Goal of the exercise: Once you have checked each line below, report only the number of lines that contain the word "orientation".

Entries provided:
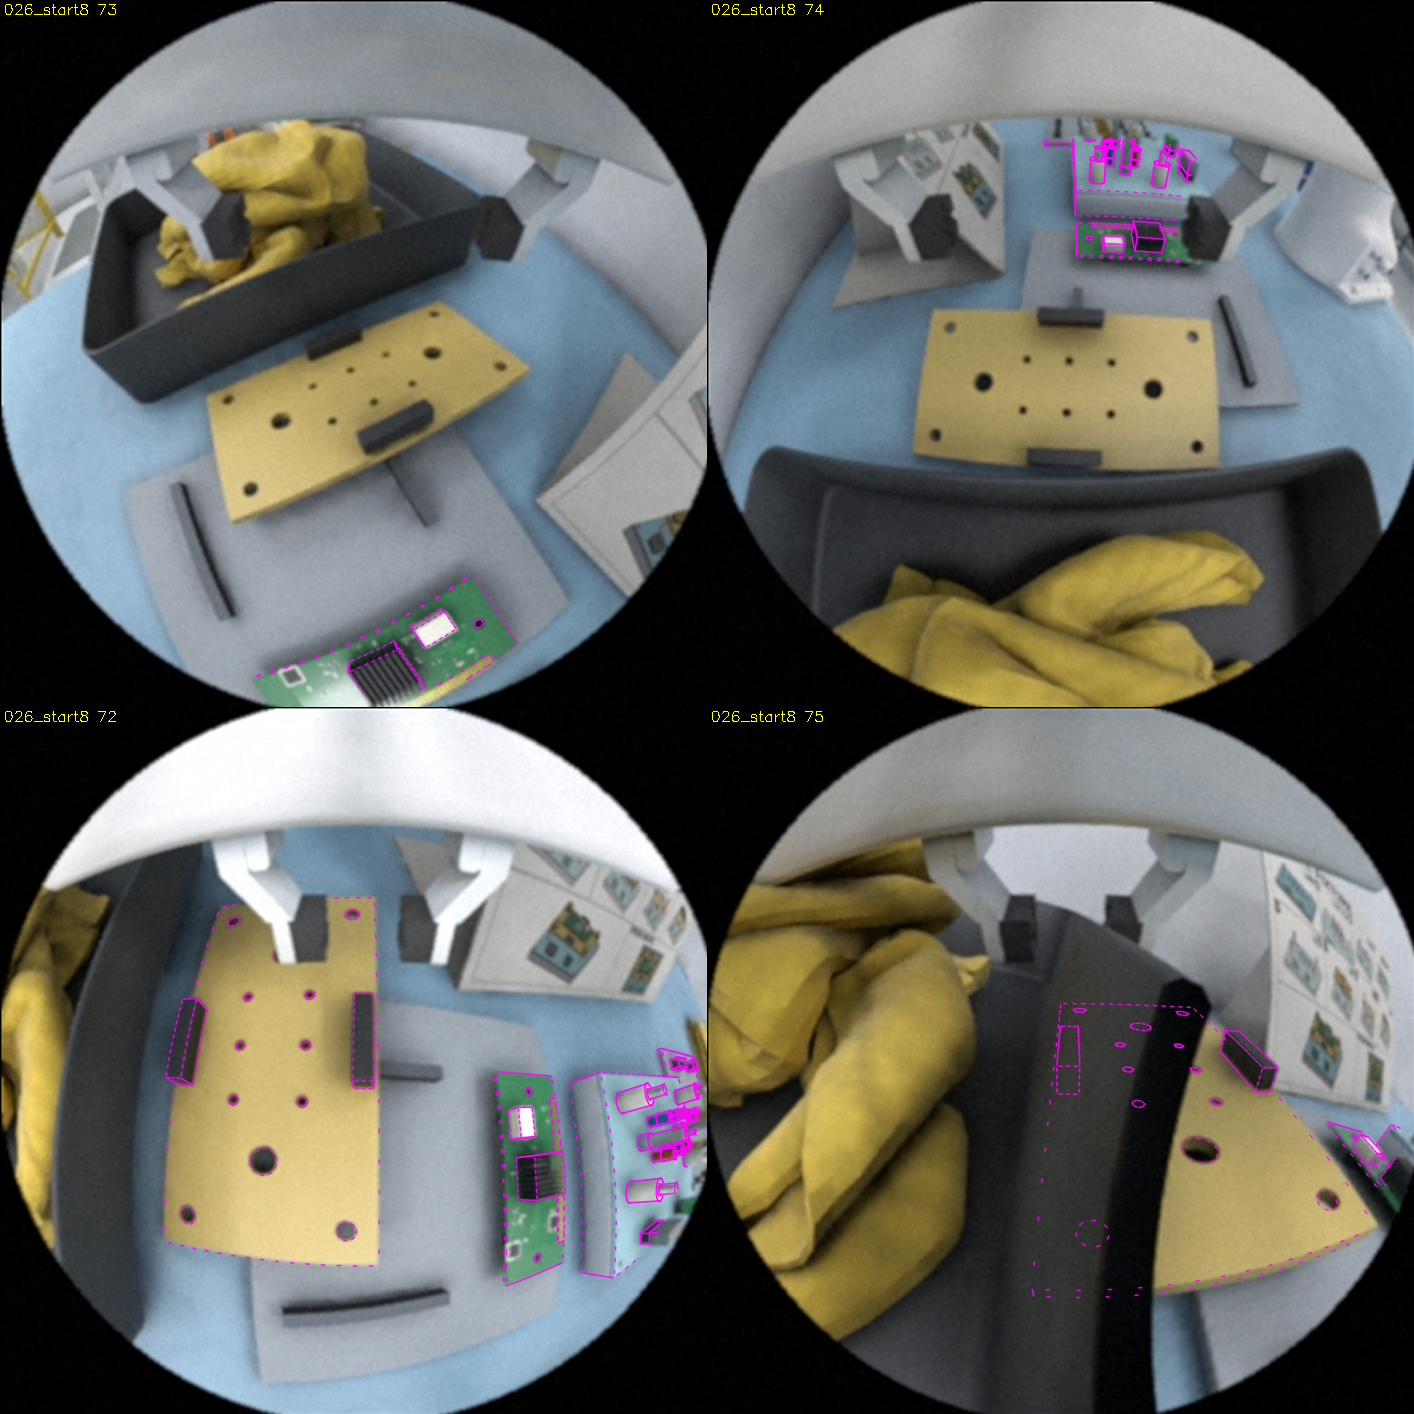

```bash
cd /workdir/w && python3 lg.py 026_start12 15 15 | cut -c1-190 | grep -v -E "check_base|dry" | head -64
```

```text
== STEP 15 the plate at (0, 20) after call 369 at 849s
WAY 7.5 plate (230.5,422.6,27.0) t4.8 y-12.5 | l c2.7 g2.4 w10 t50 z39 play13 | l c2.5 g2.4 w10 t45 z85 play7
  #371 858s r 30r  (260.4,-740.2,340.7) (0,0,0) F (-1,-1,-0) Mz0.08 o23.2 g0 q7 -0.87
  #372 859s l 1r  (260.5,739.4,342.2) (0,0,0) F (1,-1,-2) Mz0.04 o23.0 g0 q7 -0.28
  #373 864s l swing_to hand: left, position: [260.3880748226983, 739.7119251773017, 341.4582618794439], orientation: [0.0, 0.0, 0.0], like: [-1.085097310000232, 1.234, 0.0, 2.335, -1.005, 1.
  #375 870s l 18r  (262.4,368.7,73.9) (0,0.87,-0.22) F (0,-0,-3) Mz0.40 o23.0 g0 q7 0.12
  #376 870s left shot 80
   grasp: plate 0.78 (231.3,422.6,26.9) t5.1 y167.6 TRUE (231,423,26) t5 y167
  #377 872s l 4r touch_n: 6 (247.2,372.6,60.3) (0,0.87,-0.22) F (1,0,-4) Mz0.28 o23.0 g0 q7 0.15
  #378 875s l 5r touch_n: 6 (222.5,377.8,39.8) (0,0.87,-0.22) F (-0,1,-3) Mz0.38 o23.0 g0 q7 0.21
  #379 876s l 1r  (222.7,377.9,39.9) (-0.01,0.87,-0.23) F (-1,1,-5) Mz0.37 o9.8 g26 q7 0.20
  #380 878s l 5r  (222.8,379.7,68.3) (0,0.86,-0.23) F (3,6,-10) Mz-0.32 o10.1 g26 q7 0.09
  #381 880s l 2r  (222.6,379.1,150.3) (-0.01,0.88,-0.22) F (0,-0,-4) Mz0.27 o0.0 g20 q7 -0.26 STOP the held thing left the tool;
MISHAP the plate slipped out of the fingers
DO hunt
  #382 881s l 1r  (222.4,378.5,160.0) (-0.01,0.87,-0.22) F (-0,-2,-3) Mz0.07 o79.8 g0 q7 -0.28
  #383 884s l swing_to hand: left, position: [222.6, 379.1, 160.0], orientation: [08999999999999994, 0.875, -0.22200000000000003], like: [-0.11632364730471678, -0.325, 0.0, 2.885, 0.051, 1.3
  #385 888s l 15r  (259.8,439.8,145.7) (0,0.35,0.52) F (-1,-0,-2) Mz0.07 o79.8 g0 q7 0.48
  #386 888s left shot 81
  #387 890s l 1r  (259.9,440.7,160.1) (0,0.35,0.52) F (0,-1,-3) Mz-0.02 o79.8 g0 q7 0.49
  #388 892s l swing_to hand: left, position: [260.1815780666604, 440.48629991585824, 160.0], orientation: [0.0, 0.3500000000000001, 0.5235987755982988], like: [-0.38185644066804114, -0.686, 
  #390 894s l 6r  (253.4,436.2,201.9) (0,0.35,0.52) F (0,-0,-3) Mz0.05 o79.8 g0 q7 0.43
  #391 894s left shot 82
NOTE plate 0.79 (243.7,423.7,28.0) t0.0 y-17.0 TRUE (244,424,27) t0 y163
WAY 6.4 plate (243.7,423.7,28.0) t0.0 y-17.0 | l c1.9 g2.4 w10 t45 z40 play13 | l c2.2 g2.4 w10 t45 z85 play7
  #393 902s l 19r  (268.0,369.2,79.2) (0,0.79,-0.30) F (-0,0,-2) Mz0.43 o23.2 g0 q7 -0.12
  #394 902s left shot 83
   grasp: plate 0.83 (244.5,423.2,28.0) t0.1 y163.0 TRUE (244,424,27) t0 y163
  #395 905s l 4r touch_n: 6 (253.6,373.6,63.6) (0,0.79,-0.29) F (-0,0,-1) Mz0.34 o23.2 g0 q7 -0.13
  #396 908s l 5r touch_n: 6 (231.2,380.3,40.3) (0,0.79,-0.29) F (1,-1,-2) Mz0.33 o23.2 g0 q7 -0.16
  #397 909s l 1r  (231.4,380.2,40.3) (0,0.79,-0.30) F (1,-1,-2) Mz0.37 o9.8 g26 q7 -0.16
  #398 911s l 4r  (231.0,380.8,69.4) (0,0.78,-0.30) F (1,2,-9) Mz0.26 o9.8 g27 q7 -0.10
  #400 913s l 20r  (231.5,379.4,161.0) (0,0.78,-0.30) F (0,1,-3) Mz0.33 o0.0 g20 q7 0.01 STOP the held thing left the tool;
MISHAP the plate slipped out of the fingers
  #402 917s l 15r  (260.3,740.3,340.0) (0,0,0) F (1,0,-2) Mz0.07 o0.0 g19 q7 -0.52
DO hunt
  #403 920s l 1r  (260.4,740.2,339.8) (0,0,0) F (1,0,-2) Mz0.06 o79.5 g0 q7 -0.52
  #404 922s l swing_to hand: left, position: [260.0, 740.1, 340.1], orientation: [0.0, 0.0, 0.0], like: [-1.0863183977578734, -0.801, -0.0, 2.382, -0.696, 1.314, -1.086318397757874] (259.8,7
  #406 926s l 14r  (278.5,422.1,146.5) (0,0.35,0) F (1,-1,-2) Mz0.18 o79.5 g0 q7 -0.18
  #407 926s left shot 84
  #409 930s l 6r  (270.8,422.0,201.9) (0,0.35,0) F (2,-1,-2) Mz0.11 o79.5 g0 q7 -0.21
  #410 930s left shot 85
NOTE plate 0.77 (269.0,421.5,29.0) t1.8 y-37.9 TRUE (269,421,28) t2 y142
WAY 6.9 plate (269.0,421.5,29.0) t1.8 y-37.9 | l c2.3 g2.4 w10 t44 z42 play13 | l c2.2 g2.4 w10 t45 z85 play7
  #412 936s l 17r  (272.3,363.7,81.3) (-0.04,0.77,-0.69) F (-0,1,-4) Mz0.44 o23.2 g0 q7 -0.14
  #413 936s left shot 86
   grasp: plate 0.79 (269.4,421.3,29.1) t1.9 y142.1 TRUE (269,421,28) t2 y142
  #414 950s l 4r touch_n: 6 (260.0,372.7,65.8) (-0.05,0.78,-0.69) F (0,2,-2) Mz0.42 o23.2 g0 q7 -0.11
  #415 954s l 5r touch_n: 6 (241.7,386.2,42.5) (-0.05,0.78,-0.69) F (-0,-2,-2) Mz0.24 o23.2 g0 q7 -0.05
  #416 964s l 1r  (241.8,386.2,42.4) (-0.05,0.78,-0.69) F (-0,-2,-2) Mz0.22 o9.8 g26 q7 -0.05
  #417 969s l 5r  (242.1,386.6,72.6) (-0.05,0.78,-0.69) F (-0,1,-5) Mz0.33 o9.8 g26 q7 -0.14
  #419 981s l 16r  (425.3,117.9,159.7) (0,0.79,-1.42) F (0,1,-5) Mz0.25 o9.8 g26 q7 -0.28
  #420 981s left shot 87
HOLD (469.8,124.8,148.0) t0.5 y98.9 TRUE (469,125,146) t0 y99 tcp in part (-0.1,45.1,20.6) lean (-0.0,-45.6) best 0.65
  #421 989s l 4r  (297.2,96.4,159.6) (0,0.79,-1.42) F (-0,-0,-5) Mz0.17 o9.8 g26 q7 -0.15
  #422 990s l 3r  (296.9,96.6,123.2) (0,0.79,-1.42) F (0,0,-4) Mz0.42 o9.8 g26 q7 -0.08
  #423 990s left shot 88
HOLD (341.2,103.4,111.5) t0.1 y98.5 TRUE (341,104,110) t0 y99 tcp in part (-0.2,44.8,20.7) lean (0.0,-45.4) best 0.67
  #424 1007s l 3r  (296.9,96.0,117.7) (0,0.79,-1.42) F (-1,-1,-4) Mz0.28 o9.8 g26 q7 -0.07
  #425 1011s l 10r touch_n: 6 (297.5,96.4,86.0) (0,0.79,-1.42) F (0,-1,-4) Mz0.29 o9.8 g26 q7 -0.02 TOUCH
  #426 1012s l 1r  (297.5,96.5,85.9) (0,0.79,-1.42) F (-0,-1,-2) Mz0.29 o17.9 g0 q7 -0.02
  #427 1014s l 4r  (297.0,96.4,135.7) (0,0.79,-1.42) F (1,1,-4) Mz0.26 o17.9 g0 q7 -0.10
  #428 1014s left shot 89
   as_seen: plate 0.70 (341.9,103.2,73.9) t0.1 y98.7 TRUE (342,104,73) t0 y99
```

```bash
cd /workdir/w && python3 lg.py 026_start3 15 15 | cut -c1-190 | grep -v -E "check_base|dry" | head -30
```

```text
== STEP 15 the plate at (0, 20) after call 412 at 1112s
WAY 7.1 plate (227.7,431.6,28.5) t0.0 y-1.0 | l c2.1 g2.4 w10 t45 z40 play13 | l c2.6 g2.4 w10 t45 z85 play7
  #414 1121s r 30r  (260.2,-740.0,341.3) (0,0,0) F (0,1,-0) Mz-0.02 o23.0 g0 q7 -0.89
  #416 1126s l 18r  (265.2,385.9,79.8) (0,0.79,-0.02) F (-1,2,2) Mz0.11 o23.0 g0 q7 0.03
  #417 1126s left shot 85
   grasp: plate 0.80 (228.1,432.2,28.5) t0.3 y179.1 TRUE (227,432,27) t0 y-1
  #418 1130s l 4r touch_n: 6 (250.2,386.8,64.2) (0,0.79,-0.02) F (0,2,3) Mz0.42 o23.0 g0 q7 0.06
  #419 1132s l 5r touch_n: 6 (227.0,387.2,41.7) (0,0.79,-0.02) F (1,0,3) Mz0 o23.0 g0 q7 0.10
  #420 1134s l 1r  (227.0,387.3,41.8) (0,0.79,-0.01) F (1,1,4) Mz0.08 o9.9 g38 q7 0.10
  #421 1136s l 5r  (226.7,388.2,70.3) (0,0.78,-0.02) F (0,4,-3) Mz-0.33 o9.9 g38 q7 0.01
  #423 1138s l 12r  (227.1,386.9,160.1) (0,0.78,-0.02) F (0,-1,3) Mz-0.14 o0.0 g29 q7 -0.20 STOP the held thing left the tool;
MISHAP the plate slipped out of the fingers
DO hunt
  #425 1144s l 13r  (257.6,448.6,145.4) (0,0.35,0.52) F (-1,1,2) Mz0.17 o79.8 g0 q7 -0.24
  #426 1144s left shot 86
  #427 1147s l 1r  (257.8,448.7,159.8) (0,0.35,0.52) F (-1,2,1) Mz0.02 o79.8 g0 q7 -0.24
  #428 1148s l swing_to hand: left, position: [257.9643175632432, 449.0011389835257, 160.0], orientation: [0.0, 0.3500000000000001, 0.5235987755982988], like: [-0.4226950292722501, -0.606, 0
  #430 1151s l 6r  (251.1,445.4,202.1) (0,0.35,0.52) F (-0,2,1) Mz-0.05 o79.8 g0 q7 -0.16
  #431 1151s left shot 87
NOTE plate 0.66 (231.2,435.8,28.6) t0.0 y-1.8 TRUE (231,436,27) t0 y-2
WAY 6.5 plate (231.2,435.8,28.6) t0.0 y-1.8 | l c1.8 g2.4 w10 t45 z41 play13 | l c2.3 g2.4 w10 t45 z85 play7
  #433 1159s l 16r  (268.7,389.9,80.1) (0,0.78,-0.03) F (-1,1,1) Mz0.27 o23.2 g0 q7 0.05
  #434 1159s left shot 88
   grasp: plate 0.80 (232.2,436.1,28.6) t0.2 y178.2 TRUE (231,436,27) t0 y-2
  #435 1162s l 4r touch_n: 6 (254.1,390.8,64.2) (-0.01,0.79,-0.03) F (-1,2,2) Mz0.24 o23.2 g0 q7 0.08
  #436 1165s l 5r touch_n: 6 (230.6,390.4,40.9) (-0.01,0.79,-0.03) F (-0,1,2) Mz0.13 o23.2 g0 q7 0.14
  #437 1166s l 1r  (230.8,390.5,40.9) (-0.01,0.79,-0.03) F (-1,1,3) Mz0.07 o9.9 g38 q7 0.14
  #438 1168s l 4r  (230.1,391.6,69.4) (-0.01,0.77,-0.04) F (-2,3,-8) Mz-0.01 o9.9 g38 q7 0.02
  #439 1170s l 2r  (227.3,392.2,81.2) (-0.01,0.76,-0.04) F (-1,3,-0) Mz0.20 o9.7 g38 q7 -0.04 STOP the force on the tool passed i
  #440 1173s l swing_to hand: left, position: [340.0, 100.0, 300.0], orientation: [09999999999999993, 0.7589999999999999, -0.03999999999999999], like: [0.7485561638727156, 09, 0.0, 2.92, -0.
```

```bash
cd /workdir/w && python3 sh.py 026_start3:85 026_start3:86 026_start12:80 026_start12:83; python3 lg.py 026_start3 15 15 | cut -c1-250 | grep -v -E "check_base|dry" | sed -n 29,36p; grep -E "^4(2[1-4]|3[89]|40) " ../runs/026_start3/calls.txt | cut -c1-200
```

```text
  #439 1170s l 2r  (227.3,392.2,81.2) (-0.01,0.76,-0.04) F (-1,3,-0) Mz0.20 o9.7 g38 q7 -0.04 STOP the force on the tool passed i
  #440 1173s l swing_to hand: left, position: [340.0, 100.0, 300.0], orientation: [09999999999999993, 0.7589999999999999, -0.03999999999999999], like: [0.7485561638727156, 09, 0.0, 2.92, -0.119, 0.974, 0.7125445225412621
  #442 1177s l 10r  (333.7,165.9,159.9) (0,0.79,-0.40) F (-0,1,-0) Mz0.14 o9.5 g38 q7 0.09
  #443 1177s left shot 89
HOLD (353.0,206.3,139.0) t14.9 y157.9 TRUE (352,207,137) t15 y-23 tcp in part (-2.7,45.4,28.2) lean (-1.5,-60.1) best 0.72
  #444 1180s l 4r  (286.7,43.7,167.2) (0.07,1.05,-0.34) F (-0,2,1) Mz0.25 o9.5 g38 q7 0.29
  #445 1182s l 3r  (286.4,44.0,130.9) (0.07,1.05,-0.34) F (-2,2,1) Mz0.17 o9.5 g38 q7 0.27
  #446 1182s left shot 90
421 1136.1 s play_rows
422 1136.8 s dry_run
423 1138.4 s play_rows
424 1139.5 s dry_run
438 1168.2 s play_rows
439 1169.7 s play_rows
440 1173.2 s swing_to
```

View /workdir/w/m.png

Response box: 7